Cessons de nous voiler la face ! Non, aucune stratégie européenne, que ce soit la stratégie UE 2020, la stratégie pour le développement durable, la stratégie européenne de sécurité, ou d'autres encore, n'a aucune chance de produire ses effets sans une relance énergique de la coopération politique infraeuropéenne partout où les grands défis pour la sécurité imposent d'agir collectivement avec une volonté et une efficacité renforcées.

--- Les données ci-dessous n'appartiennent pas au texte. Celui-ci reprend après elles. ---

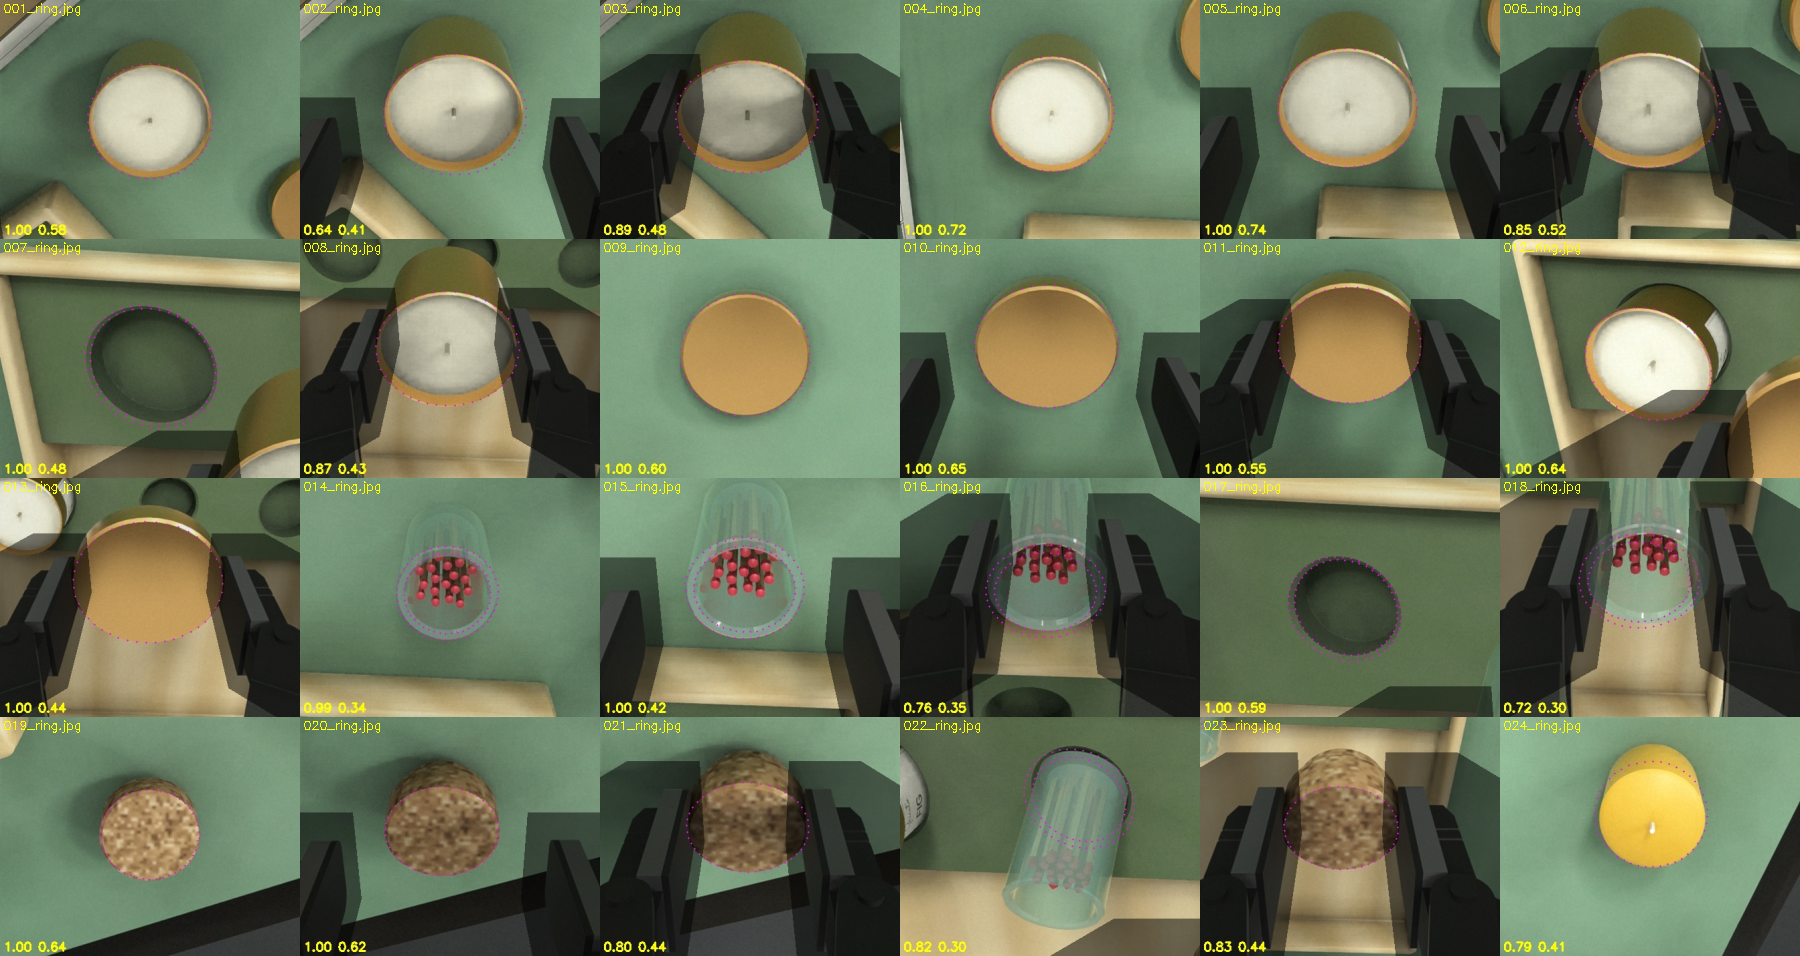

Dans les domaines de la défense et de la sécurité collectives, non, l'OTAN n'est pas l'organisation la mieux à même d'entreprendre l'ensemble des chantiers de transformation que nécessitent l'urgence stratégique autant que l'émergence d'une nouveau modèle de gouvernance multilatérale, plus anticipatif, plus ouvert et moins biaisé par des jeux d'Etats unitaires empreints de réflexes à la fois trop 'autocentrés' et trop 'autoprotecteurs'!

Les Etats européens n'ont pas d'autre alternative que de poursuivre la construction européenne en faisant rapidement de l'UE un véritable acteur politique "global" (1)

Cessons de parler haut et fort du besoin de consolidation, de rationalisation, de convergence, de coordination, de mutualisation pour au final, surtout, ne rien faire, ou au bas mot, ne faire que tenter, souvent en vain, de ne consolider  que son pré carré ! Que dire des coupes dans le budget de la défense en Grande-Bretagne, en Allemagne, en France  sinons que nous n'avons plus les moyens de nos ambitions comme le soulignent tous les rapports parlementaires sur la disponibilité et la projection de nos forces ...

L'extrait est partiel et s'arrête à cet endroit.